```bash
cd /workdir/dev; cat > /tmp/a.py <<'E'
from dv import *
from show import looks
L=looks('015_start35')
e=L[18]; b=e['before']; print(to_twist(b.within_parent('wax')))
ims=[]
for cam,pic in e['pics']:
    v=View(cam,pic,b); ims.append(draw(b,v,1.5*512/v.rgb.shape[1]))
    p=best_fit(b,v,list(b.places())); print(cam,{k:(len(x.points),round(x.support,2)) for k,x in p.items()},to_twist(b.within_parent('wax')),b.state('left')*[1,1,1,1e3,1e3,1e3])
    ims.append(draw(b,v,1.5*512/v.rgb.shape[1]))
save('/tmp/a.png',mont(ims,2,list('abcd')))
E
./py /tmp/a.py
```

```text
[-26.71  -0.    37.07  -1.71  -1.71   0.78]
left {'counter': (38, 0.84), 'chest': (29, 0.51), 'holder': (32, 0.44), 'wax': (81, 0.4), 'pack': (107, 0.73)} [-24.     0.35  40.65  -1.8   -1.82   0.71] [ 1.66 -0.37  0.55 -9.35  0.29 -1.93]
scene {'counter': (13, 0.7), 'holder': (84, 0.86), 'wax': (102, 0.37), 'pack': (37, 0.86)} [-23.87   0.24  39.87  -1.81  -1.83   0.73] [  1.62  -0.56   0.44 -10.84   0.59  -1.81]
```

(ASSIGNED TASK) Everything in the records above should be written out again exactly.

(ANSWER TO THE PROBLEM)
```bash
cd /workdir/dev; cat > /tmp/a.py <<'E'
from dv import *
from show import looks
L=looks('015_start35')
e=L[18]; b=e['before']; print(to_twist(b.within_parent('wax')))
ims=[]
for cam,pic in e['pics']:
    v=View(cam,pic,b); ims.append(draw(b,v,1.5*512/v.rgb.shape[1]))
    p=best_fit(b,v,list(b.places())); print(cam,{k:(len(x.points),round(x.support,2)) for k,x in p.items()},to_twist(b.within_parent('wax')),b.state('left')*[1,1,1,1e3,1e3,1e3])
    ims.append(draw(b,v,1.5*512/v.rgb.shape[1]))
save('/tmp/a.png',mont(ims,2,list('abcd')))
E
./py /tmp/a.py
```

```text
[-26.71  -0.    37.07  -1.71  -1.71   0.78]
left {'counter': (38, 0.84), 'chest': (29, 0.51), 'holder': (32, 0.44), 'wax': (81, 0.4), 'pack': (107, 0.73)} [-24.     0.35  40.65  -1.8   -1.82   0.71] [ 1.66 -0.37  0.55 -9.35  0.29 -1.93]
scene {'counter': (13, 0.7), 'holder': (84, 0.86), 'wax': (102, 0.37), 'pack': (37, 0.86)} [-23.87   0.24  39.87  -1.81  -1.83   0.73] [  1.62  -0.56   0.44 -10.84   0.59  -1.81]
```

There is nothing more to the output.